Wednesday, August 8, 2012

Shades of my Father

Recently my beloved daughter dropped my sunglasses, shattering one of the lenses. She was extraordinarily - and unnecessarily - apologetic. I have long come to expect her clumsiness. It's almost cute, now.

Nonetheless, later that afternoon, we had a shopping trip planned. We had intended to purchase new bedding; a 12-y/o is in a constantly-shifting sense of self, and expression. Her bed is but one means of this. I told her that morning not to worry, we'd just add the sunglasses shop to our trip.

When we arrived, I cautioned her: it takes me forever to select a proper pair of sunglasses. They have to fit right, and they have to look right. That the shape of my face has changed dramatically in the last four years only makes the trial more difficult. She took it in stride, and insisted on helping. It was a sweet offer.

We'd each pick a pair off the under-lit trays in an over-heated store, I'd try them on, and we'd independently judge them: "no."

At one point, she was off to one end of the row while I was more to the middle. I came across a pair of silver-framed, square shaped aviators. I put them on. They fit me. They... just fit. I wanted them.

I asked Madison - notably without leading her - and she cautiously offered a, "nooo, I don't think so." I replied, "Are you sure? I rather like them. My dad used to wear these." "Well, maybe..."

We continued to look on, but I kept them hidden away, just in case. I tried pair after pair, and none of them were right. We eventually discovered the exact pair that I had been broken, so I of course selected those, too. The saleswoman came over to offer that "buying one gets one half-off." How serendipitous.

Again, without prompting, Madison asks, "What about those silver ones, Dad?" "I thought you didn't like them?" "I think I do." "Let me see them again."

I rescued them from their hiding spot and put them on. Again, they felt right.

"They look really good, Dad," Madison proclaimed. She couldn't see what was hidden behind those mirror-lensed sunglasses. I'm afraid the look would have concerned her; she's too young to understand. But a part of it was pride.
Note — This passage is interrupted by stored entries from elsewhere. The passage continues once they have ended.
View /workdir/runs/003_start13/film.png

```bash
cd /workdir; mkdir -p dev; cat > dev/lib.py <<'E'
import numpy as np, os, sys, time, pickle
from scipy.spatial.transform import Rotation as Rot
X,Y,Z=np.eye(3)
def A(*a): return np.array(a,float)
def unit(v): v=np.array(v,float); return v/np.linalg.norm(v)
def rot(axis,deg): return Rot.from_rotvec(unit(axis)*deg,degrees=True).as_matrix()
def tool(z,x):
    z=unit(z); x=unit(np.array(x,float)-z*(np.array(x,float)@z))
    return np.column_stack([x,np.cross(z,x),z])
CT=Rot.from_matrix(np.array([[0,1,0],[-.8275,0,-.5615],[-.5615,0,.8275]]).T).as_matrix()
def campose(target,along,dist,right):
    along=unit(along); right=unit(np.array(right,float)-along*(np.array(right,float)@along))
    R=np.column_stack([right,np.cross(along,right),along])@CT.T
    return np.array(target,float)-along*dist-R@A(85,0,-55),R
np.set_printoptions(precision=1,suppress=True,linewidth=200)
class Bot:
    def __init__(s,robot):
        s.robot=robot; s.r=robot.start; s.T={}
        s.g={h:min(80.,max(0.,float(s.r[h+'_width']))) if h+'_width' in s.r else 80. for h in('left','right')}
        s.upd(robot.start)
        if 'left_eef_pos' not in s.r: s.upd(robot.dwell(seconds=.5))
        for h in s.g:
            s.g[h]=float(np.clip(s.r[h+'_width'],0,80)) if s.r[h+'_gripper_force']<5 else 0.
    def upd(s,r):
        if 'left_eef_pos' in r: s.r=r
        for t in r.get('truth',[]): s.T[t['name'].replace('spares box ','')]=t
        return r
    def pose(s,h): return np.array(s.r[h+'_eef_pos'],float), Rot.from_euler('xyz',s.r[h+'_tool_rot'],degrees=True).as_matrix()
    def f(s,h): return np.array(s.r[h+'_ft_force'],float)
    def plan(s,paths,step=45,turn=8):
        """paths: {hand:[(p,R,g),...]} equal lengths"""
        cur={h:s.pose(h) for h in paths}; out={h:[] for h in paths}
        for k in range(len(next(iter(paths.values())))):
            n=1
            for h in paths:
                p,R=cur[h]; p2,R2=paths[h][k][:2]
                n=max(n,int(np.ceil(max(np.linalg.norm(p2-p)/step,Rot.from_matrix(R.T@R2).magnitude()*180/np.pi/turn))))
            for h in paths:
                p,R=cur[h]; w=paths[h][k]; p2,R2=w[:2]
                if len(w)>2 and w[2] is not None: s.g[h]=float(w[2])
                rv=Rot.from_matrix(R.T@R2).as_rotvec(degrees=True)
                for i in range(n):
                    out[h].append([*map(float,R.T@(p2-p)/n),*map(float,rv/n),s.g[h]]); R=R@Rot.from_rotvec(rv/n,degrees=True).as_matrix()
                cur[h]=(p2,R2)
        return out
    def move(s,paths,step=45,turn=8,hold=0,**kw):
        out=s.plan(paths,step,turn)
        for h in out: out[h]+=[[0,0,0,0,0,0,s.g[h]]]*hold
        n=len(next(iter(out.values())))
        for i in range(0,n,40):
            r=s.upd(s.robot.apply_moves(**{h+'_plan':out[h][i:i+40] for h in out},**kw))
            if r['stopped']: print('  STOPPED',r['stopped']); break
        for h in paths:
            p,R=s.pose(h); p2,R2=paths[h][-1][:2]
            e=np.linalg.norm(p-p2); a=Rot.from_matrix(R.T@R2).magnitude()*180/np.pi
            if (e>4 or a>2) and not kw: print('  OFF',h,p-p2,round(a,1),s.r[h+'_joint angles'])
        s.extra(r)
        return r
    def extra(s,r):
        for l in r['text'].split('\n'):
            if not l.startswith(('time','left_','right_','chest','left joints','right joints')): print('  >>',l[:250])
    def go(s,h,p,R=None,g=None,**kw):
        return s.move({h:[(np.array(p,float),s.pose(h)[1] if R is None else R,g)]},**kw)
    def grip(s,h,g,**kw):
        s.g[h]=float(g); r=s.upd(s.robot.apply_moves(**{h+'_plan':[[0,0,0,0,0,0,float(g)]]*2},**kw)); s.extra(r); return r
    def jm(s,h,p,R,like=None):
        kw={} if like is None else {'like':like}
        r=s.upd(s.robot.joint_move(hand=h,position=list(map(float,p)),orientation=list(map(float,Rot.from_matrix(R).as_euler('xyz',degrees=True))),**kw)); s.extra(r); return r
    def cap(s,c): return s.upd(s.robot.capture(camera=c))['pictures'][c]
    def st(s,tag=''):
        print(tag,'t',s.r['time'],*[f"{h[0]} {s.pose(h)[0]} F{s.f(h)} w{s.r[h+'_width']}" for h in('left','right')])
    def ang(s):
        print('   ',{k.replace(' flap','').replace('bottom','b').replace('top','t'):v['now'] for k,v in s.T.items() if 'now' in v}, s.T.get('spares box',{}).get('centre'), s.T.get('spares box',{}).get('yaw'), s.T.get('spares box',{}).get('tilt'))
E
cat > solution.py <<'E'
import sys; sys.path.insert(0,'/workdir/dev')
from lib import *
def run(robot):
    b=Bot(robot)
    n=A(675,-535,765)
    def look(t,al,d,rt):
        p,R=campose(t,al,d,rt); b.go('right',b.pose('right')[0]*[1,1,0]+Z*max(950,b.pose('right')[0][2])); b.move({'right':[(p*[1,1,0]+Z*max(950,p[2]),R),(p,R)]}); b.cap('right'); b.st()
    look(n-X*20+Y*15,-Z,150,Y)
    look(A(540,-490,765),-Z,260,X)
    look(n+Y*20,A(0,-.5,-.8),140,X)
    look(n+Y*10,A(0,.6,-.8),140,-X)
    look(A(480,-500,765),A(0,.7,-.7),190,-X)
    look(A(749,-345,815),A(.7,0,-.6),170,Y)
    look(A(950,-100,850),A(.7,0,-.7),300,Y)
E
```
I took both pairs to the counter and paid. The saleswoman asked if I'd like to wear a pair out of the store, and Madison replied in my stead: "The silver ones."

Here's a picture of my father and I when I was just a boy.

My father died unexpectedly to world and family in 2006. It rocked my family, and it rocked me. At the time, I became the so-called "head of household," because everyone in my very insular family looked to me, as the eldest son, to keep things together and get things done. While they grieved, I made plans. While they wept, I filed paperwork.

I lost him before I had the opportunity to feel as though I had earned his pride. Growing up, that's all I really ever wanted - my father's pride. "Son, I'm proud of you." I had so much achievement left in me before he passed, so much life experience to gain and perhaps even pass on to my own father. Our relationship had only begun to transition from one of father-son to one of man-to-man.

No psychologist, therapist, mother or lover will ever be able to convince me that in his absence, from somewhere in our individual or collective belief of heaven or the afterlife that he is, indeed, "proud of me."

So, instead, I am proud of him. He is, after all, an incalculable part of who made me. Wearing these Shades of my Father is only fitting. Not a day passes that I don't remember - and miss - him.